I'm still mulling this thing over in my head. While I haven't seen the "actual questions" on this survey, it really makes me wonder...



Isn't the IRS good enough to provide income info?

Isn't the County Tax Assessor's office good enough for property values?

Can't the insurance companies show the government some of their datamined reports?

Can't the mortgage companies share a bit of info too?



Does someone really need to know if I use Charmin or Northern to wipe my...


Okay... That's enough.


later...

4 Comments:

Blogger Dreaming again said...

oh brother! or would that be oh bother!

I've been reading your comments over at Moofs, didn't realize that you were a fellow Oklahoman.

I'm in the eastern part ...where we supposedly got rain (grin) well, everywhere around us got rain, we got a tad bit ... but somehow, it went right around us, over us, under us, clear up to us, east of us, west of us, sprinkled over us, but barely got our roads wet!

Geesh!

I've lived in Oklahoma since 1982, and this winter has me more confused over weather than ever before! It has given new meaning to the phrase "don't like the weather, just wait 5 minutes, it will change!"

March 14, 2006 12:13 PM  
Blogger Dreaming again said...

oh brother! or would that be oh bother!

I've been reading your comments over at Moofs, didn't realize that you were a fellow Oklahoman.

I'm in the eastern part ...where we supposedly got rain (grin) well, everywhere around us got rain, we got a tad bit ... but somehow, it went right around us, over us, under us, clear up to us, east of us, west of us, sprinkled over us, but barely got our roads wet!

Geesh!

I've lived in Oklahoma since 1982, and this winter has me more confused over weather than ever before! It has given new meaning to the phrase "don't like the weather, just wait 5 minutes, it will change!"

March 14, 2006 12:13 PM  
Blogger It's me, T.J. said...

I'm sorry you didn't get any rain. Once again, I have to learn not to generalize.

Whereabouts do you live?

I moved here Memorial Day week-end in 1978. And this is the driest period of time I can ever remember. I think we have been short on rain for about a year or more?

Thanks for stopping by. I'll add you to my blogroll...

later...

March 14, 2006 3:52 PM  
Blogger Dreaming again said...

I live in Tulsa.

Our weathermen here are saying it's the driest year since the dustbowl!

I think the fires are what's most unnerving.

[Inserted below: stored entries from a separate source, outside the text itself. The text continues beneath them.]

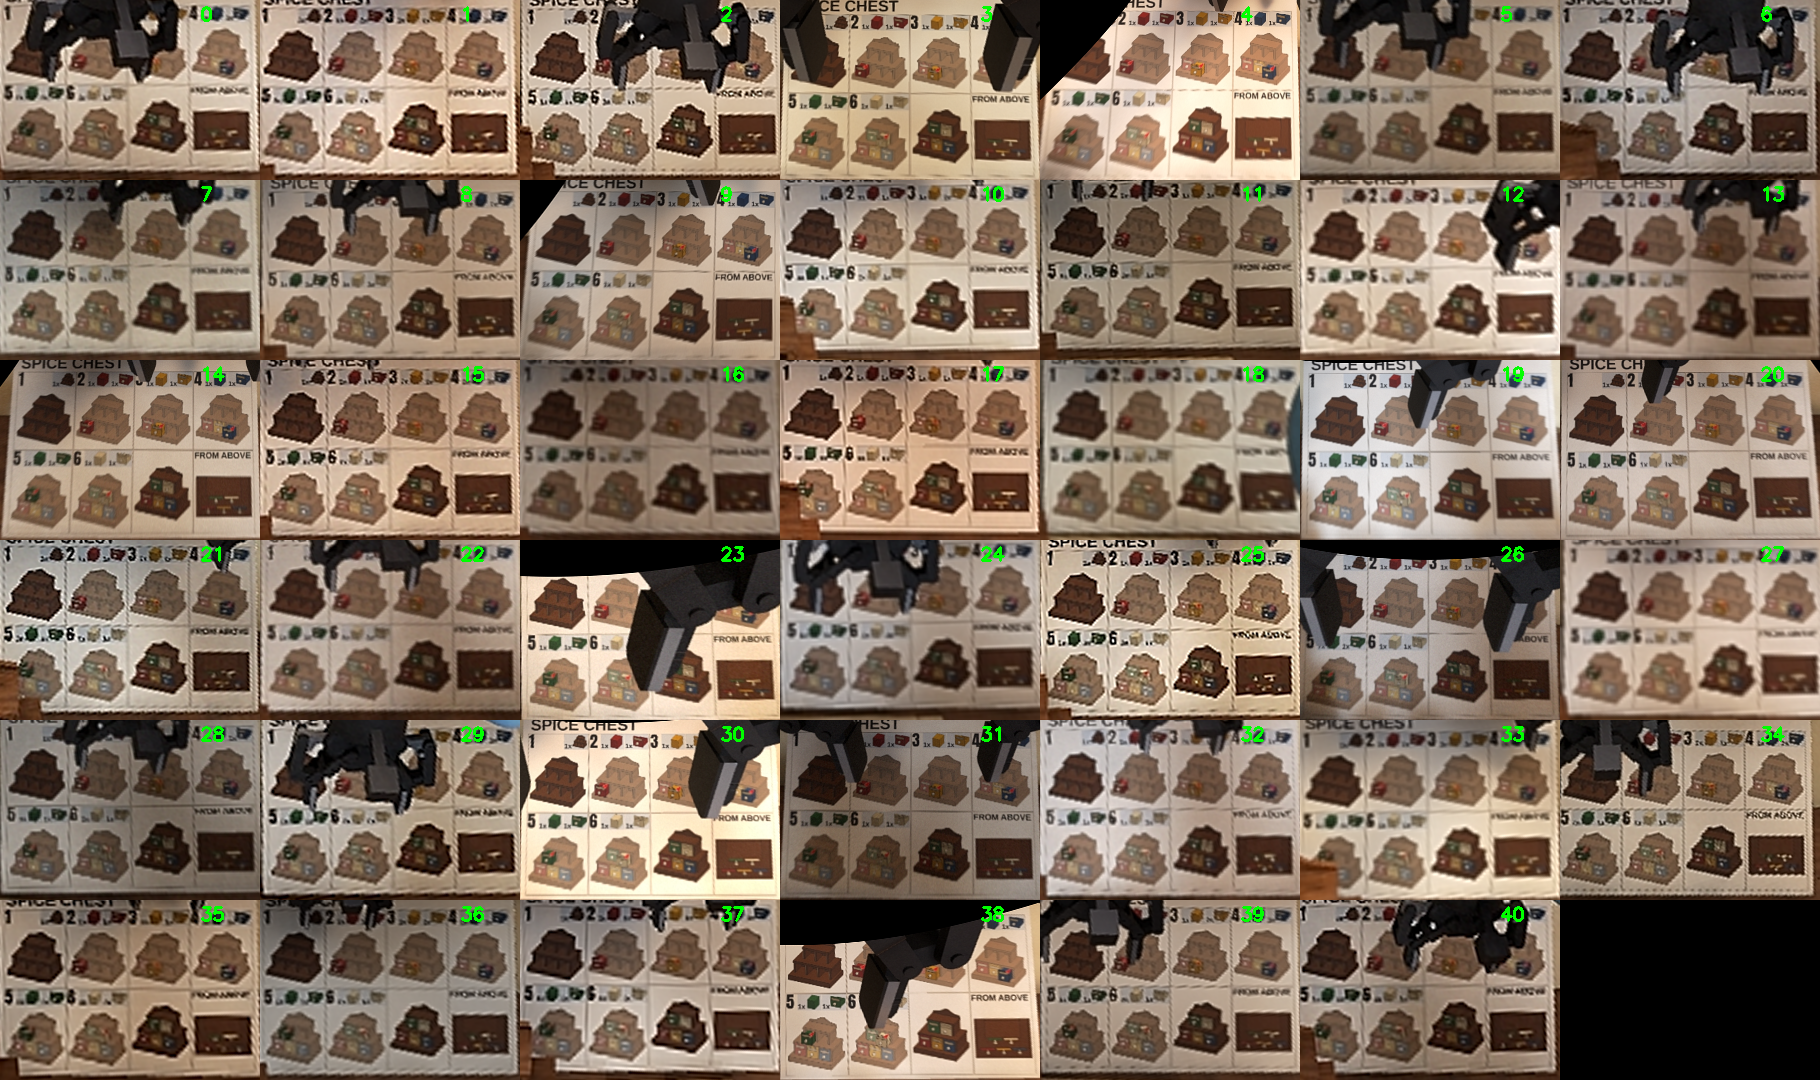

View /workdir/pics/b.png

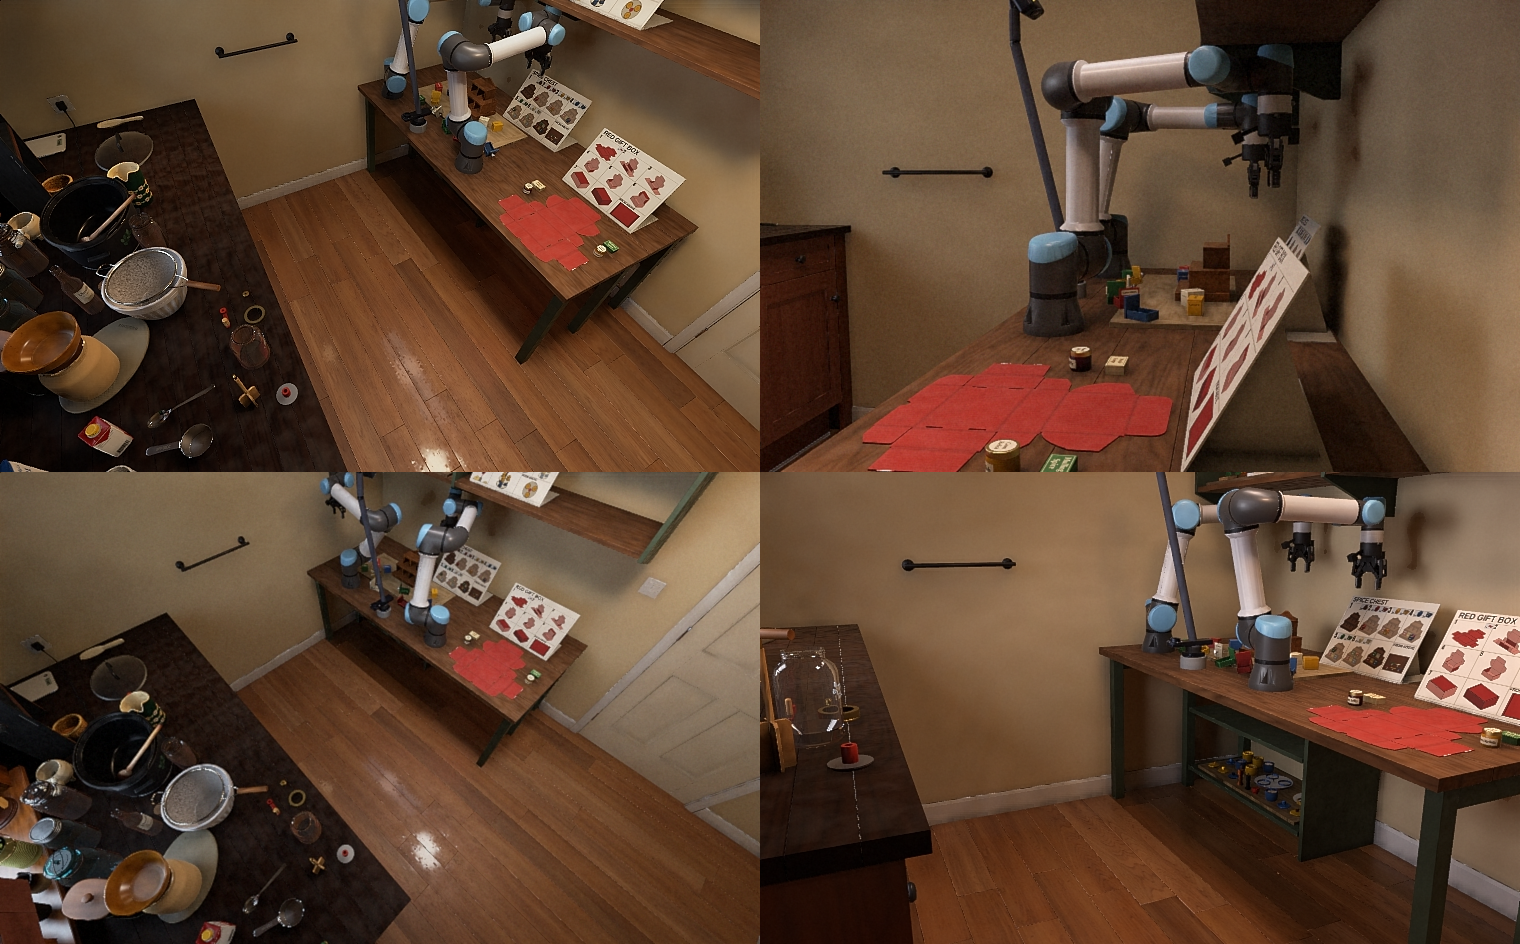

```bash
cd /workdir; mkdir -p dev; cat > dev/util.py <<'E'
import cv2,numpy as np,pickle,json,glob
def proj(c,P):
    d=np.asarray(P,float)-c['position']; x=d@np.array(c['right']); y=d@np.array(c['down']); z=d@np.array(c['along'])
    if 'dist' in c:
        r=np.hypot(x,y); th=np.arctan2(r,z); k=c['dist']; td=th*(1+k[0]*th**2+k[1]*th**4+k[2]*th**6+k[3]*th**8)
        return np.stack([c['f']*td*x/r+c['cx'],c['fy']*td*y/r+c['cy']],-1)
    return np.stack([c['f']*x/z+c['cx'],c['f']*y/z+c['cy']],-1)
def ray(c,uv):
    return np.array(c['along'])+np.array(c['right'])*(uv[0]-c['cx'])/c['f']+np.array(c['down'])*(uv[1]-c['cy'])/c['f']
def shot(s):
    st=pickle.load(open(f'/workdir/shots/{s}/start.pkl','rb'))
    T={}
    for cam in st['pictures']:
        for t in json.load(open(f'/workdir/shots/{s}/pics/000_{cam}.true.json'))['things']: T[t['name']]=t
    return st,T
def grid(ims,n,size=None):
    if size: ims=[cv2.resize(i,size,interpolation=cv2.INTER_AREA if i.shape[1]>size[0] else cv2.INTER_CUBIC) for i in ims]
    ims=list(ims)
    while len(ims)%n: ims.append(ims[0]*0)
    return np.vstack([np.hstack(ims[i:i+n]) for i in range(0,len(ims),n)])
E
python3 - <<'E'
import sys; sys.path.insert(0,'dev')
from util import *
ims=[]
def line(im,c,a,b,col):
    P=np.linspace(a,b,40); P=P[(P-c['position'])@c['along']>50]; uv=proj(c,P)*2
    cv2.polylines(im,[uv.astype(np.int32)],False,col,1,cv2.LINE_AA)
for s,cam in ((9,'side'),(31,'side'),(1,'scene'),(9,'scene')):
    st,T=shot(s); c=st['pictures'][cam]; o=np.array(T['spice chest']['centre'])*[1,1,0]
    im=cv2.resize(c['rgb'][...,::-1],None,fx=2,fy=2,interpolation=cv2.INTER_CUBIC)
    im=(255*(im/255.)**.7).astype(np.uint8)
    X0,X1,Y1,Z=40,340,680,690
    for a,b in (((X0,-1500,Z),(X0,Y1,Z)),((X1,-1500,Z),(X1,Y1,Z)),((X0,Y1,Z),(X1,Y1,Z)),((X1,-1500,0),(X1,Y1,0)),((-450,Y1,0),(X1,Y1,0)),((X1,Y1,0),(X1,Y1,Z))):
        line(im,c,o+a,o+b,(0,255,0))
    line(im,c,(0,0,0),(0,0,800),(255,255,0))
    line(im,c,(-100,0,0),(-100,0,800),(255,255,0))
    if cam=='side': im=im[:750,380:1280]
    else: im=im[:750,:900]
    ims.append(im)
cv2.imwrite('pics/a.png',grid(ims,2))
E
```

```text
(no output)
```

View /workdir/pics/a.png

Sunday night before the storms came, the whole city smelled like smoke from a fire started by lightening!
We had our windows open because of the heat, we kept waiting for it to rain heavy enough to have to close our windows, and we never did.
We watched all these heavy storms all over eastern Oklahoma, tornado's and everything, as they went right around Tulsa!
As if Tulsa was a donut hole or something!